756 - Clinical outcome of advanced gastric cancer (GC) patients receiving first-line chemotherapy according to tumour histology and location

Date 28 September 2012
Event ESMO Congress 2012
Session Publication Only
Topics Anti-Cancer Agents & Biologic Therapy
Gastric Cancer
Pathology/Molecular Biology
Presenter Alessandro Bittoni
Authors A. Bittoni1, M. Scartozzi2, R. Giampieri2, L. Faloppi2, M. Bianconi2, A. Mandolesi3, M. Del Prete2, M. Pistelli3, I. Bearzi3, S. Cascinu4
  • 1Clinica Di Oncologia Medica, AOU Ospedali Riuniti Ancona Università Politecnica delle Marche, Ancona/IT
  • 2Clinica Di Oncologia Medica, AOU Ospedali Riuniti Ancona Università Politecnica delle Marche, 60126 - Ancona/IT
  • 3Anatomia Patologica, AOU Ospedali Riuniti Ancona Università Politecnica delle Marche,, Ancona/IT
  • 4Dipartimento Di Medicina Clinica E Biotecnologie A, AOU Ospedali Riuniti Ancona Università Politecnica delle Marche, 60126 - Ancona/IT



In the daily clinical practice GC is considered as a single disease.

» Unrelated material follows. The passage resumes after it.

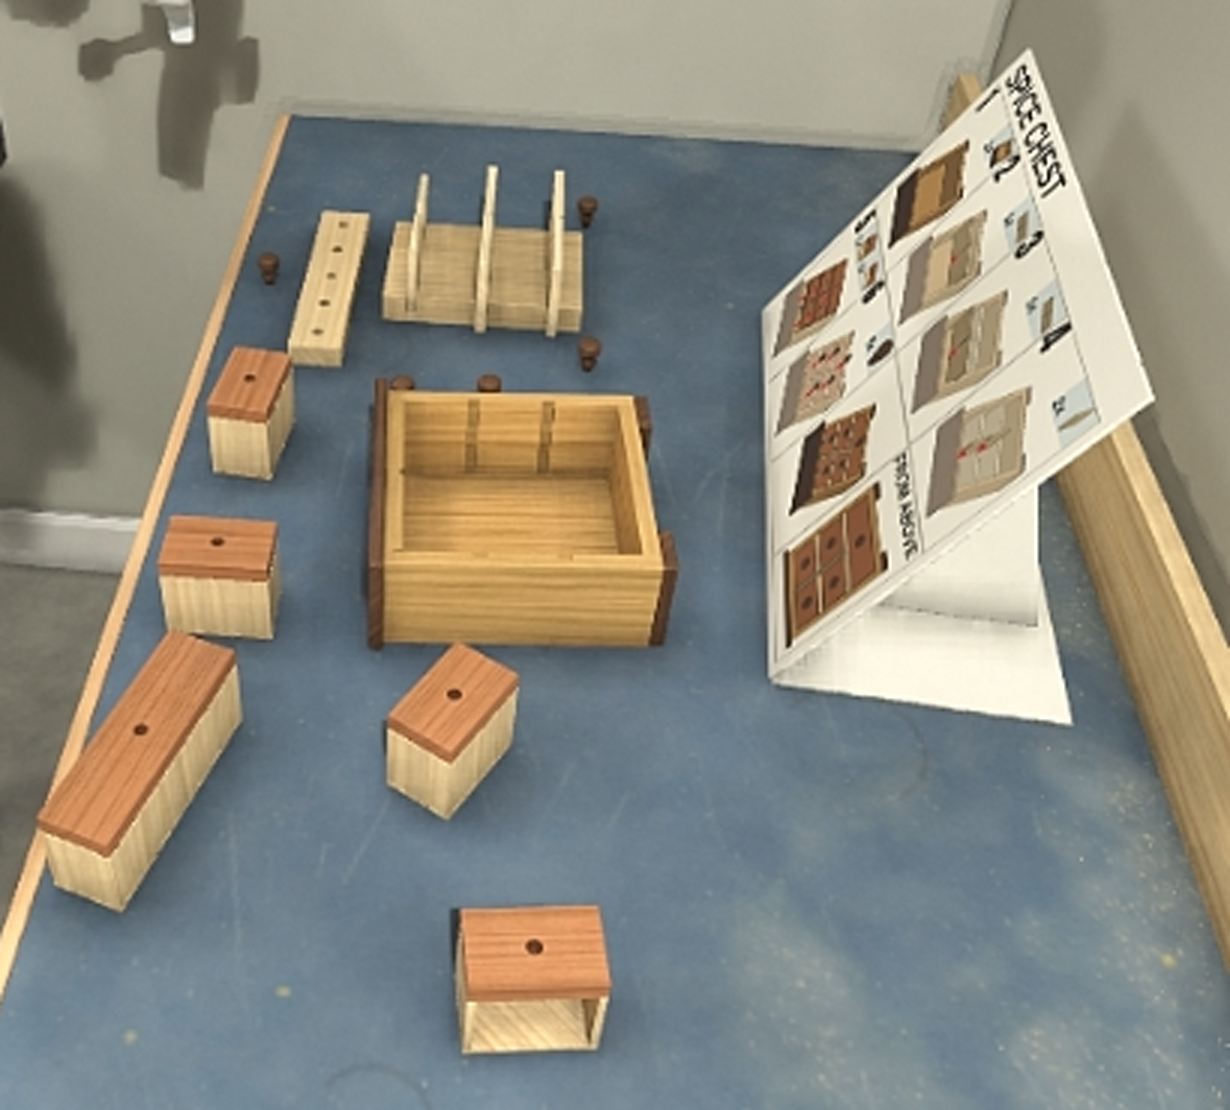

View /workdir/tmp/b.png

However, preliminary data identified distinct subtypes characterized by relevant differences in epidemiology, carcinogenesis and gene expression profiles. Recently, a new classification has been proposed, based on Lauren's histology and on anatomic tumour location, identifying three subtypes: type 1 (proximal non diffuse GC), type 2 (diffuse GC) and type 3 (distal non diffuse GC). Aim of our analysis was to compare clinical outcome (in terms of response rate, RR, progression-free survival, PFS, and overall survival, OS) according to different GC subtypes (1,2,3) in patients (pts) receiving first-line chemotherapy.

Patients and methods

Advanced GC pts treated with a first-line combination chemotherapy were included in our analysis. Pts were divided in three subgroups (type 1, type 2 and type 3) as previously defined.

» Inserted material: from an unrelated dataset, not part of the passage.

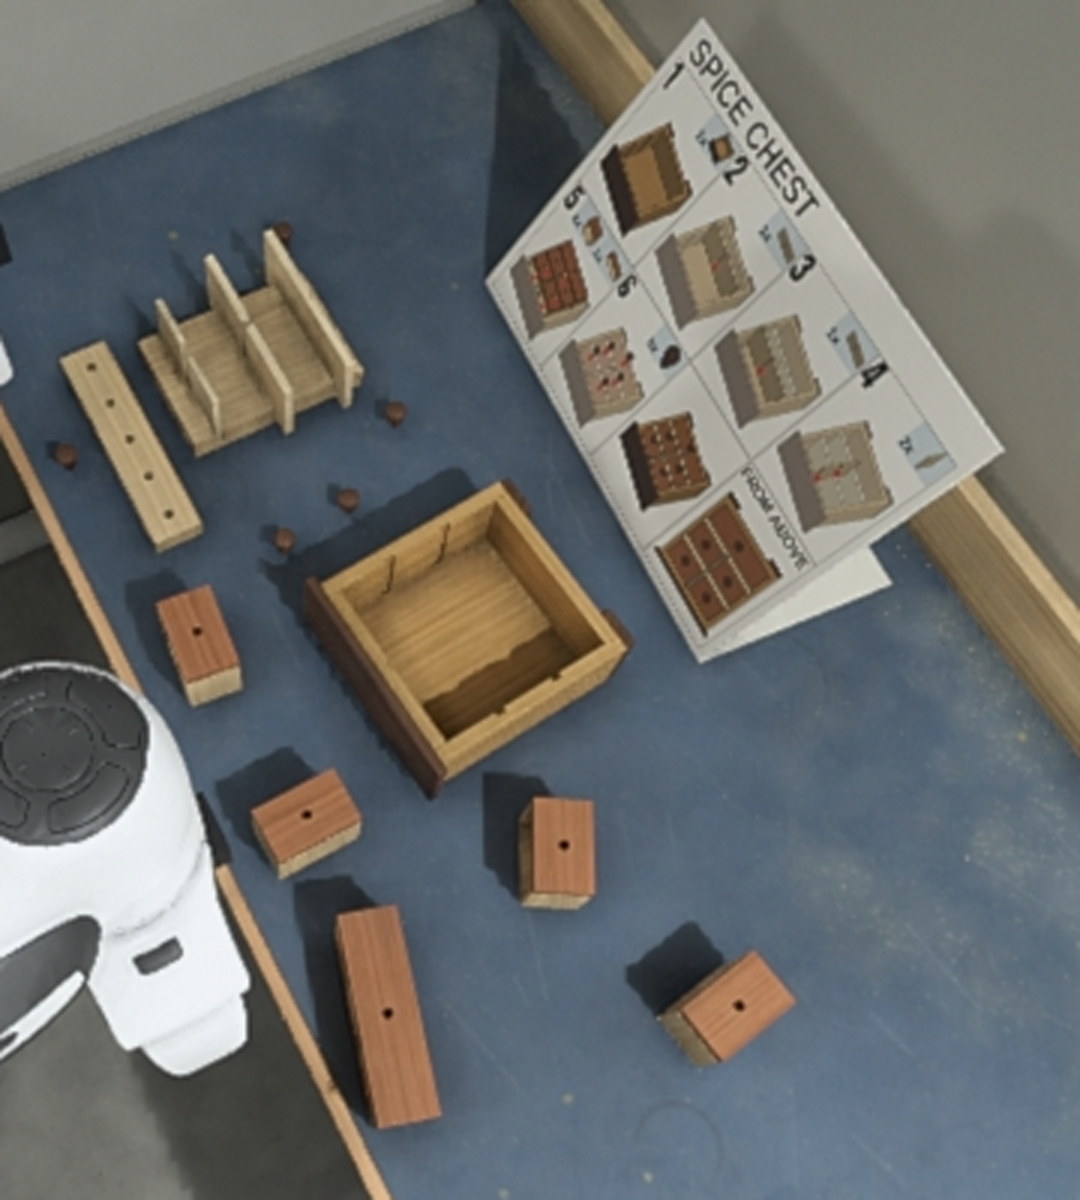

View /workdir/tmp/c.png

A total of 202 advanced GC pts were included: most of pts belonged to type 2 (50.5%) and type 3 (40.6%); type 1 included 18 pts (8.9%). The majority of pts (62%) received a three-drugs chemotherapy combinations including a platinum derivate, a fluoropyrimidine with the addition of an anthracycline, a taxane or mytomicin C; the remaining patients received a platinum and fluoropyrimidine combination. The three pts subgroups resulted comparable for relevant clinical factors such as ECOG PS, tumour stage, number of metastatic sites, previous surgical resection, first-line combination and use of second-line treatments; as expected peritoneal carcinosis was more common in type 2 pts. RR was found to be higher in type 3 pts (RR = 45.1%) than in type 1 (27.8%) and type 2 (25.5%) (p = 0.017). Type 2 pts presented a shorter PFS (median PFS 5.7 months) compared to type 1, median PFS = 6.9 months, and type 3, median PFS = 7.8 months (p = 0.0069). These differences did not translate in statistically significant differences in OS.


Our results suggest that GC subtypes may be important predictors of benefit from chemotherapy in advanced GC patients. Future clinical trials should take in account these differences for a better stratification of patients.


All authors have declared no conflicts of interest.